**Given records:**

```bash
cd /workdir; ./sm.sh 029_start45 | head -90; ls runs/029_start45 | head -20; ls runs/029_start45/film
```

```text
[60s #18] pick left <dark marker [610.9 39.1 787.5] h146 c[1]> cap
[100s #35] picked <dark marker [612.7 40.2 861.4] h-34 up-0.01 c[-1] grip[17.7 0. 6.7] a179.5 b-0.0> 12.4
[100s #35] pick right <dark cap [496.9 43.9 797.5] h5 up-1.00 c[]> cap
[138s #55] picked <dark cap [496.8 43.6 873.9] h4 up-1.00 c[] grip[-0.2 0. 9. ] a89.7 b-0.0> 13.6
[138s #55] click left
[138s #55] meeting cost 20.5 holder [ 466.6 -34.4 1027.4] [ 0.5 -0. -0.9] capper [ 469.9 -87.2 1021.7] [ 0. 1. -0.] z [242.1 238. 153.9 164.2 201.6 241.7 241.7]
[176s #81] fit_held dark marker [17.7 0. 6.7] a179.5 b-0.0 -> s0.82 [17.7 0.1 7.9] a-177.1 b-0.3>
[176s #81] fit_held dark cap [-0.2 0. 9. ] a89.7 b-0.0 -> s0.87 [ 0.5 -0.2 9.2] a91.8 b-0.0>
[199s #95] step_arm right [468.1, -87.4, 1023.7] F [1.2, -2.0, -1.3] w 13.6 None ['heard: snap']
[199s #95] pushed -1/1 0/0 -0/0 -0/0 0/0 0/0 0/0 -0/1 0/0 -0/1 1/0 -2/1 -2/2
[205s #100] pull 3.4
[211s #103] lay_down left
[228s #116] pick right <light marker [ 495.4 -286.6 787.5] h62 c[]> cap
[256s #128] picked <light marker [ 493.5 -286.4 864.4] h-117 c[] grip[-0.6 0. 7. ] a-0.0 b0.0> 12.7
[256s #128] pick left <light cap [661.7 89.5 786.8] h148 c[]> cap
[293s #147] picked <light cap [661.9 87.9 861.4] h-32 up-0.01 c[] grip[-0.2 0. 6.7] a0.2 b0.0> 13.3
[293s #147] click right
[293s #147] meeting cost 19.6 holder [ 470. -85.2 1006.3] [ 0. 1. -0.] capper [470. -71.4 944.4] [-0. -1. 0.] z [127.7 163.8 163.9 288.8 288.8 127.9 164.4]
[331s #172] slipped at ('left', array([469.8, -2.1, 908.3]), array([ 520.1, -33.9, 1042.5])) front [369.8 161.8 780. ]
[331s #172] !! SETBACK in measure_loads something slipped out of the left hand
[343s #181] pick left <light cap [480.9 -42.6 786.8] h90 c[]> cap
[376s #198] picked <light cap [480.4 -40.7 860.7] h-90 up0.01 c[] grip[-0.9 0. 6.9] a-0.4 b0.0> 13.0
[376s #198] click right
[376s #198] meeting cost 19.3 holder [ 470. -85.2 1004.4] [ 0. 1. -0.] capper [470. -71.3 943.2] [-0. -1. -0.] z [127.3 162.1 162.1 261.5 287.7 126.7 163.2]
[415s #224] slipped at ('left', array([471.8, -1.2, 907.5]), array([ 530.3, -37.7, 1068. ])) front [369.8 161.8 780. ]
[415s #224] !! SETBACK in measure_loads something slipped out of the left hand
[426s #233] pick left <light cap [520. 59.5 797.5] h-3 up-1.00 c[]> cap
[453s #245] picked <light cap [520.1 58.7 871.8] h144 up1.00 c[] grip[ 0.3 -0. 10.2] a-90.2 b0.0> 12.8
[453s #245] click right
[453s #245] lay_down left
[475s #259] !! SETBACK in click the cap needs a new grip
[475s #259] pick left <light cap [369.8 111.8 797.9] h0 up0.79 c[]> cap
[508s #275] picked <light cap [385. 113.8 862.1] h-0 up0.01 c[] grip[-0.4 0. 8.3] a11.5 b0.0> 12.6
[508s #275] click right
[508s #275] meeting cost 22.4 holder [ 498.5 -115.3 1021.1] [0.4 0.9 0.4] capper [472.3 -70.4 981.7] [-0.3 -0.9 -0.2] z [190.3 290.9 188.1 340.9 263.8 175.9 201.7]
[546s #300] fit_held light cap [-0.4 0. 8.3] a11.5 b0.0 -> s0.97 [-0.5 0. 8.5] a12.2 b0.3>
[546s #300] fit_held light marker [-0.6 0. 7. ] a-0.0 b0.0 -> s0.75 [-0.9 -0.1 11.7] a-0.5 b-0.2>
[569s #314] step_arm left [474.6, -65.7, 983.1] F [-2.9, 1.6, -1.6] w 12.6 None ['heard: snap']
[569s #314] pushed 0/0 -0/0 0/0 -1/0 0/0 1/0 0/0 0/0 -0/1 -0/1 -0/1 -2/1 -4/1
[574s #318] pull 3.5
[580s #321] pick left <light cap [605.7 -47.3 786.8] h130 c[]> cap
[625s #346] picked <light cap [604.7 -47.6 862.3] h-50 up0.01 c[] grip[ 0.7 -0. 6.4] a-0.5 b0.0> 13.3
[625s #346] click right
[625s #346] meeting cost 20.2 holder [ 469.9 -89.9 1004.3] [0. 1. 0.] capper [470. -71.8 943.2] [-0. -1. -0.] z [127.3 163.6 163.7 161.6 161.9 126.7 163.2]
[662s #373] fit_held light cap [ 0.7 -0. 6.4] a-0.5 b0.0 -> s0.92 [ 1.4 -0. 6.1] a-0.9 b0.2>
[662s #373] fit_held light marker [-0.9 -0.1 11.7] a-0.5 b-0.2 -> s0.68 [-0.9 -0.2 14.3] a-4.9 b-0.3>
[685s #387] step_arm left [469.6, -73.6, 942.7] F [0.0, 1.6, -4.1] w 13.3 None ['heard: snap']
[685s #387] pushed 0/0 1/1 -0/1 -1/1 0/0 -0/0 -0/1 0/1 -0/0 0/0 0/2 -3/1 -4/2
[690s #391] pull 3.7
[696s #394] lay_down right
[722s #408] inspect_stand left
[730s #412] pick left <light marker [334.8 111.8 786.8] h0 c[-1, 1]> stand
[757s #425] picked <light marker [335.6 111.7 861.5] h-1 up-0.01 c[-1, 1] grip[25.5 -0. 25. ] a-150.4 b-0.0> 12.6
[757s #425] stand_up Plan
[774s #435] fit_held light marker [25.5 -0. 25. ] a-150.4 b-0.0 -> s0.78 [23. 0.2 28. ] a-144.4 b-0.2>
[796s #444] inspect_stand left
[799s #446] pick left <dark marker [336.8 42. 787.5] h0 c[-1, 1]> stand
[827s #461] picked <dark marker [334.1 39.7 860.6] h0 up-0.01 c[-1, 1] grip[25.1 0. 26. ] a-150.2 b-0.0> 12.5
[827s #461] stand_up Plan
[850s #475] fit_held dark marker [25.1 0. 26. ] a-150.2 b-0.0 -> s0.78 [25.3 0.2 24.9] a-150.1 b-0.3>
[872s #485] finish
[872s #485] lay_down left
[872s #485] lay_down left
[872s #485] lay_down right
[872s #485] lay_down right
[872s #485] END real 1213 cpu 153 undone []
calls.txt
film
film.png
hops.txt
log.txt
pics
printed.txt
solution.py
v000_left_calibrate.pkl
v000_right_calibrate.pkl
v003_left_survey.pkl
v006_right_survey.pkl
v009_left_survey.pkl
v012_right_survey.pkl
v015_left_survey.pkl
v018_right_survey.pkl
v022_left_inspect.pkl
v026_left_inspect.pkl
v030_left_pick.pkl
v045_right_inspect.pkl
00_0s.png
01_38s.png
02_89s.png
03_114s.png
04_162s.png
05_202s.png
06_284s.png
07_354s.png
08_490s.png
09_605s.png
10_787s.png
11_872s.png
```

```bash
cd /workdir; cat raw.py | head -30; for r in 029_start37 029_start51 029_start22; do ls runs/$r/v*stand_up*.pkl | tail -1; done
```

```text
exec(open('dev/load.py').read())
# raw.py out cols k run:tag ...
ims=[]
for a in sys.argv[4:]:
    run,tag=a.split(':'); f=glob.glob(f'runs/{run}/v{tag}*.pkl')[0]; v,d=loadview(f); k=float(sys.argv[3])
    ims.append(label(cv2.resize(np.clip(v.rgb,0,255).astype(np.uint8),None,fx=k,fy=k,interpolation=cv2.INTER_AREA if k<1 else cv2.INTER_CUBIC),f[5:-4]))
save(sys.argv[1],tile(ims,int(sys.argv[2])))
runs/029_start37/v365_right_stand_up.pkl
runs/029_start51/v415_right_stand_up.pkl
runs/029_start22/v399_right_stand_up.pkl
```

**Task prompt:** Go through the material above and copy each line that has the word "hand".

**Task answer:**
[331s #172] !! SETBACK in measure_loads something slipped out of the left hand
[415s #224] !! SETBACK in measure_loads something slipped out of the left hand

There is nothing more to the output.